Io avevo bisogno di correre perché quello che ti dà la gara non te lo dà nessun allenamento. Oggi con gli strumenti che ci sono e con tutta la conoscenza che si è accumulato con l’altura si svolge un lavoro ideale, soprattutto per chi punta alle corse a tappe. E così arrivano pronti. Pensiamo solo alle salite. Andavi al Giro che di fatto non avevi mai affrontato scalate di 20 chilometri, ma per tutti era così. Poi sono iniziati i ritiri in quota. Sul Teide potevi fare salite anche di 30 chilometri. Arrivavi al Giro che eri pronto. I primi a capirlo fummo noi. Fu un vantaggio. Poi lo fecero anche gli altri. Le prime volte saltavi dopo 15 chilometri, poi dopo 20, poi 22… ma se al Giro c’era lo Stelvio tu eri pronto.

Pierino Gavazzi vince la Sanremo del 1980 davanti a Saronni
Pierino Gavazzi vince la Sanremo del 1980 davanti a Saronni
Pensando alla tua preparazione e a quelle attuali cosa ti colpisce?

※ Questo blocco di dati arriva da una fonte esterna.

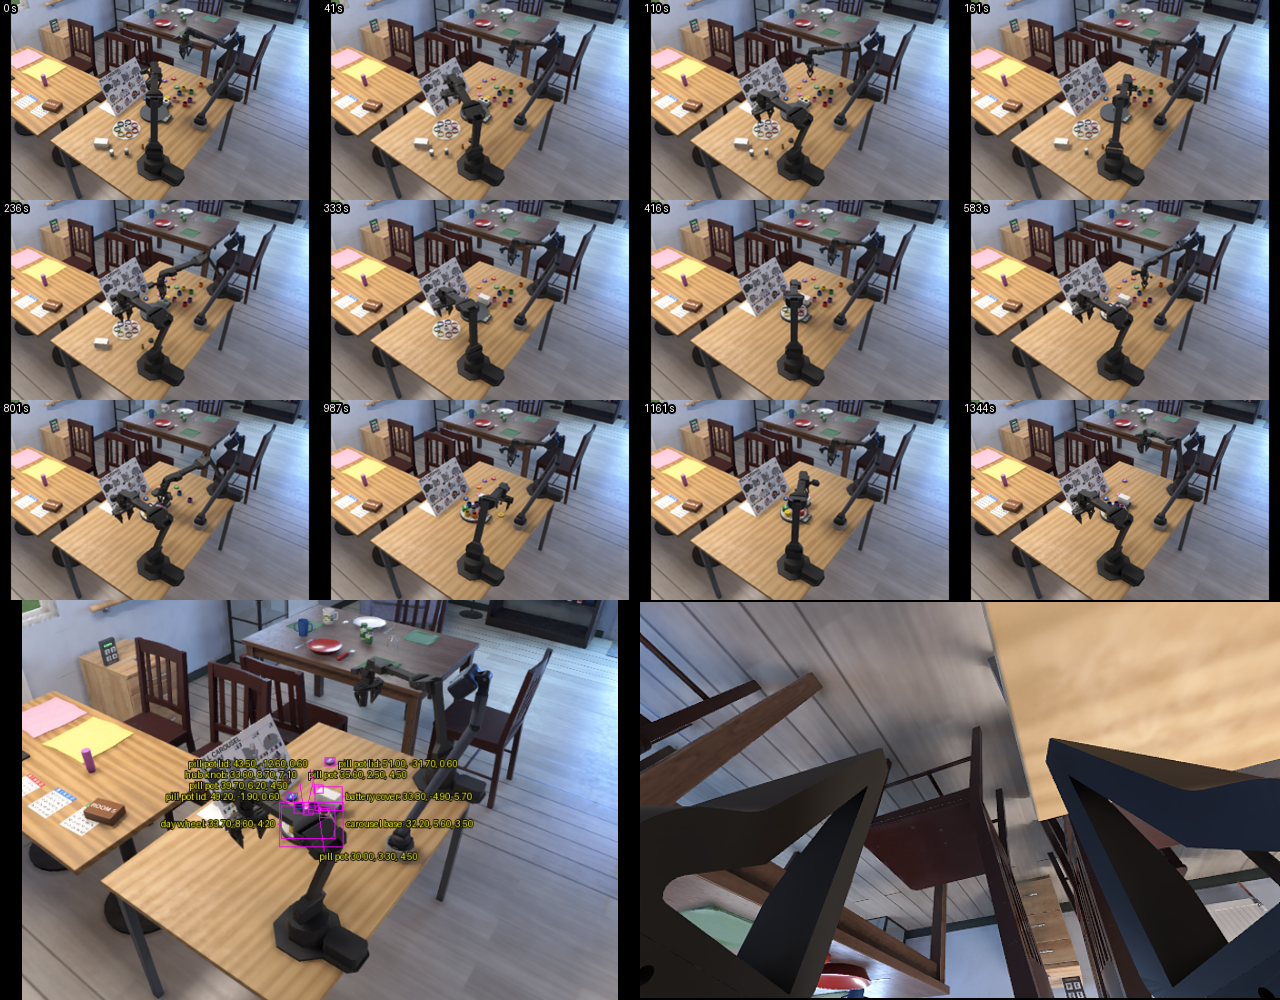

Oggi i ragazzi sono tutti molto più magri di noi. Noi non avevamo un dietologo o un nutrizionista. Mangiavamo molta pasta, nessuno sapeva nulla d’intolleranze… oggi tutto è molto più scientifico. E nessun aspetto, anche oltre l’alimentazione, è lasciato al caso. Ogni 5-6 anni cambia tutto. Anche ai miei tempi, ne ho vissuti almeno due di cambiamenti. E più è grande è il motore e più hai bisogno di allenarti.

Perché?

Perché un corridore piccolo e magro non deve fare troppo, altrimenti entra subito in condizione e poi tende a sfinirsi. Uno più grande recupera di più, ha più forza e quindi deve fare di più.

Prima hai accennato agli strumenti. Tu hai usato sia il cardio che il potenziometro, però ti affidavi anche alle sensazioni?

L’Srm arrivò nel 2000 e fu una svolta. Ha fatto capire a tutti che con i rapporti più agili si sviluppavano più watt. Restai colpito quando feci le Sfr e avevo watt più bassi di quando andavo agile in salita a 90 rpm. Indurain lo ha capito prima degli altri, Armstrong ne è stato il più grande interprete. Avevo anche il cardio, ma questo era più altalenante. Ricordo che un giorno feci una salita nelle vicinanze di casa. Salivo a 400 watt con 175-178 battiti, un bel lavoro. Il giorno dopo feci la stessa salita, sempre a 400 watt ma avevo 155 pulsazioni. Se fossi andato dietro al cardio avrei sbagliato allenamento. Poi è chiaro che le sensazioni erano e sono importanti e che il corridore deve conoscersi e saperle interpretare.

E con l’abbigliamento? Oggi ci sono capi tecnologici. Come ti vestivi?

I capi erano migliorati molto già ai miei tempi, soprattutto sul fronte del freddo. Ma per me la vera differenza oggi si è fatta con quelli estivi: quelli sì che sono leggeri, traspiranti, comodi. Come mi vestivo? A strati. Indossavo i gambali e i copriscarpa. E sopra non indossavo la termica perché il sudore mi si appiccicava addosso e sarebbe stato un problema per la discesa. Usavo una maglia intima pesante e sopra una più leggera, quindi manicotti e uno smanicato in Gore-Tex. In questo modo ero in grado di spogliarmi in salita in vista della discesa, per la quale avevo una mantellina a maniche lunghe.

Con quanti chilometri arrivavi alla prima corsa?

Non ricordo di preciso, ma se iniziavo il 10-11 febbraio credo 5.000-6.000 chilometri ce li avevo. A cambiare davvero le cose, a dare un impulso forte, fu Pierino Gavazzi. A fine carriera non vinceva più, faceva tanta fatica. Aveva la Sanremo in mente e così un anno decise di non fermarsi dopo il finale di stagione. Nelle prime gare dell’anno andò fortissimo. Questo per me ha inciso moltissimo.